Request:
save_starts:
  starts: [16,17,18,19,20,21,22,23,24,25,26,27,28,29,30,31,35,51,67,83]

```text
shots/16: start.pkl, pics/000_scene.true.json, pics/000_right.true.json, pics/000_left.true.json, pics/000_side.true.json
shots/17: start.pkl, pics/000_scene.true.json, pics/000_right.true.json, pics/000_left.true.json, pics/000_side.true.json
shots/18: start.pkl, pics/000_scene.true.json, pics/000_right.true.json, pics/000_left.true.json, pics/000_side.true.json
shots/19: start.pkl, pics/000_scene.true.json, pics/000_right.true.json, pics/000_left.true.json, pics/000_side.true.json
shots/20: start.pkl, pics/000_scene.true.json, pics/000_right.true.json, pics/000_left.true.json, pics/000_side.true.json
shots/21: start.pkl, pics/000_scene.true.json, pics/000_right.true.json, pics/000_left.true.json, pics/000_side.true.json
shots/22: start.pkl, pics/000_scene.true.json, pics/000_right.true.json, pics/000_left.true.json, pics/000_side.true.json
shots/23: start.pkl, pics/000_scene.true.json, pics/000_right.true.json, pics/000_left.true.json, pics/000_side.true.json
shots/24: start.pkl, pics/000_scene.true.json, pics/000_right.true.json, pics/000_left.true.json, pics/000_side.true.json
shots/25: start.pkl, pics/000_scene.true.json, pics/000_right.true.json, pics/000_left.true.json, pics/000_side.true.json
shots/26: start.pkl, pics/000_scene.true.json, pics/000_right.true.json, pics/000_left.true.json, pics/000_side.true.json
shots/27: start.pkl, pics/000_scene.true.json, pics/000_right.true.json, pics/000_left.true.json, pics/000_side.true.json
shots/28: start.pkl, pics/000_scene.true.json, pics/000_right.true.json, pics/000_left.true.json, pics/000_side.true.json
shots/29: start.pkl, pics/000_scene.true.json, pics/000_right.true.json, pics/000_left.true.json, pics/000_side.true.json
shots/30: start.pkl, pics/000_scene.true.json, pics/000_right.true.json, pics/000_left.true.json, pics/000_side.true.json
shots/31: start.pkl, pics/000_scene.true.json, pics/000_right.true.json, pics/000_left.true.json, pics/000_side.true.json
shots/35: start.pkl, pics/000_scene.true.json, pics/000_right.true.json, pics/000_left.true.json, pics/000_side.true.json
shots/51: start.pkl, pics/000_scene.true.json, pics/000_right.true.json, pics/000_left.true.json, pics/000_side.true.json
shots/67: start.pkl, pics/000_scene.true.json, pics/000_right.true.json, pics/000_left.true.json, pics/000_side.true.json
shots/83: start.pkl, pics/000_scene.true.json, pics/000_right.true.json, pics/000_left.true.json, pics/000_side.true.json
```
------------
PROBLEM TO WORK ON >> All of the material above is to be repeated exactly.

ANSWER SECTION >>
Request:
save_starts:
  starts: [16,17,18,19,20,21,22,23,24,25,26,27,28,29,30,31,35,51,67,83]

```text
shots/16: start.pkl, pics/000_scene.true.json, pics/000_right.true.json, pics/000_left.true.json, pics/000_side.true.json
shots/17: start.pkl, pics/000_scene.true.json, pics/000_right.true.json, pics/000_left.true.json, pics/000_side.true.json
shots/18: start.pkl, pics/000_scene.true.json, pics/000_right.true.json, pics/000_left.true.json, pics/000_side.true.json
shots/19: start.pkl, pics/000_scene.true.json, pics/000_right.true.json, pics/000_left.true.json, pics/000_side.true.json
shots/20: start.pkl, pics/000_scene.true.json, pics/000_right.true.json, pics/000_left.true.json, pics/000_side.true.json
shots/21: start.pkl, pics/000_scene.true.json, pics/000_right.true.json, pics/000_left.true.json, pics/000_side.true.json
shots/22: start.pkl, pics/000_scene.true.json, pics/000_right.true.json, pics/000_left.true.json, pics/000_side.true.json
shots/23: start.pkl, pics/000_scene.true.json, pics/000_right.true.json, pics/000_left.true.json, pics/000_side.true.json
shots/24: start.pkl, pics/000_scene.true.json, pics/000_right.true.json, pics/000_left.true.json, pics/000_side.true.json
shots/25: start.pkl, pics/000_scene.true.json, pics/000_right.true.json, pics/000_left.true.json, pics/000_side.true.json
shots/26: start.pkl, pics/000_scene.true.json, pics/000_right.true.json, pics/000_left.true.json, pics/000_side.true.json
shots/27: start.pkl, pics/000_scene.true.json, pics/000_right.true.json, pics/000_left.true.json, pics/000_side.true.json
shots/28: start.pkl, pics/000_scene.true.json, pics/000_right.true.json, pics/000_left.true.json, pics/000_side.true.json
shots/29: start.pkl, pics/000_scene.true.json, pics/000_right.true.json, pics/000_left.true.json, pics/000_side.true.json
shots/30: start.pkl, pics/000_scene.true.json, pics/000_right.true.json, pics/000_left.true.json, pics/000_side.true.json
shots/31: start.pkl, pics/000_scene.true.json, pics/000_right.true.json, pics/000_left.true.json, pics/000_side.true.json
shots/35: start.pkl, pics/000_scene.true.json, pics/000_right.true.json, pics/000_left.true.json, pics/000_side.true.json
shots/51: start.pkl, pics/000_scene.true.json, pics/000_right.true.json, pics/000_left.true.json, pics/000_side.true.json
shots/67: start.pkl, pics/000_scene.true.json, pics/000_right.true.json, pics/000_left.true.json, pics/000_side.true.json
shots/83: start.pkl, pics/000_scene.true.json, pics/000_right.true.json, pics/000_left.true.json, pics/000_side.true.json
```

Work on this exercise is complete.